Court Opinion

ID: 9419065
Source: CourtListenerOpinion
Date Created: 2023-08-02 22:45:27.22778+00
Date Added: 2024-06-11T17:22:15.093717
License: Public Domain

Me. Justice Stone:
I concur in the judgment of reversal on the ground that nothing in the Constitution prevents taxation by Oregon of a gift by its citizen of federal reserve notes located elsewhere.
While I do not question that in the circumstances of this case a state could, if so advised, constitutionally tax its citizen for action taken for no other purpose than the evasion of its taxing statutes, no such question is, I think, presented by the record. Discussion of it seems at most to be academic and not to relieve us of the duty of deciding. the only federal question which could by any possibility be said to be raised by the record, namely, whether the Constitution precludes taxation of the gift of the banknotes merely because of the physical fact that they are located without the state.
In arriving at the conclusion tha^ the gift of federal reserve notes located outside the state was not taxable, the Supreme Court of Oregon necessarily construed the Oregon statute, which imposes a tax on gifts of “all property within the jurisdiction of the state , . . whether tangible or intangible.” The court has said that the banknotes were not within the jurisdiction of the state because their situs was elsewhere, and that the acts of decedent in avoiding the tax by the acquisition of property having an extra-territorial situs were not reached for taxation by state law. If the court did anything more than rule *320that the statute, by its own terms, ..did not extend to the taxation of the gift of the notes because they were located outside the state, it held that the Fourteenth Amendment because of that physical fact withholds, from the state, jurisdiction over the property which the taxing statute asserts.

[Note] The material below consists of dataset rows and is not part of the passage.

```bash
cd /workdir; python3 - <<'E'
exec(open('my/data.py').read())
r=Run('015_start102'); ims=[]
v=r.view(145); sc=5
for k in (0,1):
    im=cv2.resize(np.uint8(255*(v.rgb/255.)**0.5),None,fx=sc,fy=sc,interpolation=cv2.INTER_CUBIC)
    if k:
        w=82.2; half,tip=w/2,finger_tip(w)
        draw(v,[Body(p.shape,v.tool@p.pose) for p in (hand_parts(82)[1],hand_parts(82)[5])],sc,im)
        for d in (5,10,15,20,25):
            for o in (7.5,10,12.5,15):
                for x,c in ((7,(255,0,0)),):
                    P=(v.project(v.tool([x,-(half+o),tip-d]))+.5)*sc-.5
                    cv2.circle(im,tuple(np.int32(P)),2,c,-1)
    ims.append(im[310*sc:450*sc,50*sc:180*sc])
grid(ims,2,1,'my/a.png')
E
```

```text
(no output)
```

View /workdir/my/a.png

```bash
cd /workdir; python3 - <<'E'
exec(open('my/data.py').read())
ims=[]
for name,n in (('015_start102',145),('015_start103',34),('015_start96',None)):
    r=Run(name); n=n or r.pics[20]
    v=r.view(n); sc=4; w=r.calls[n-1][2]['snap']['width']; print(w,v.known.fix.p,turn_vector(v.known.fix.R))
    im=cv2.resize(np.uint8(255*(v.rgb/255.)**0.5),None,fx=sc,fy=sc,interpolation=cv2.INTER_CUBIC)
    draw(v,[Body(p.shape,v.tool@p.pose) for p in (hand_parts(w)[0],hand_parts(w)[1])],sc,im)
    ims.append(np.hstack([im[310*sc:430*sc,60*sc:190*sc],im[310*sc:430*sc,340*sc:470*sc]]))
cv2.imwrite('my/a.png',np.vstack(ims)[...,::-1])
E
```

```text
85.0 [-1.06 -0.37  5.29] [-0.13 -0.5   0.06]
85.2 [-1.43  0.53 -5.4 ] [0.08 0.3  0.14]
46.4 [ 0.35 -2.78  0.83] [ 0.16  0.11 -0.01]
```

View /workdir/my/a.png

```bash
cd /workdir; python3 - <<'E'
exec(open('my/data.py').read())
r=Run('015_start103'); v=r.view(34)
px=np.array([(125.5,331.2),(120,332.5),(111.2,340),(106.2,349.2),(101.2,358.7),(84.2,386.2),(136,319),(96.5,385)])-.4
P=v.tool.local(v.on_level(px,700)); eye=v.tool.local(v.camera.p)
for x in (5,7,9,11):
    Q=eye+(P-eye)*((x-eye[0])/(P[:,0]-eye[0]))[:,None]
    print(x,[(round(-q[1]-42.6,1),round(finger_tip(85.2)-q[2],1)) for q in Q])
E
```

Petitioner asks us to determine whether that holding is correct. He is entitled to have an answer. We do not rightly avoid giving the answer by saying that, by some statute other than that under review, the state could constitutionally tax its citizen for his action in avoiding the tax, by making the gift in a form of property which is by hypothesis beyond the taxing power. If the state has by its statute undertaken to lay a tax on gifts of banknotes outside the state without more — and we are without jurisdiction if it has not — no purpose is served by saying to the state that it could have reached the same result by another route, which, under its laws, does not appear to be open to it.
As I am of opinion that there is nothing in the Constitution to compel a state to treat federal reserve notes for tax purposes as chattels were treated in Frick v. Pennsylvania, 268 U. S. 473, and as no reason has been advanced, even in Blodgett v. Silberman, 277 U. S. 1, 18, for a different view, cf. Baldwin v. Missouri, 281 U. S. 586, 591, the judgment should, I think, be reversed, upon that ground rather than upon a theory of permissible legislation, of which apparently Oregon’s tax laws do not avail.
Mr. Justice Frankfurter agrees with my views as to Oregon’s power to tax these federal reserve notes, but is of opinion that the record sustains the ground taken in the Court’s opinion.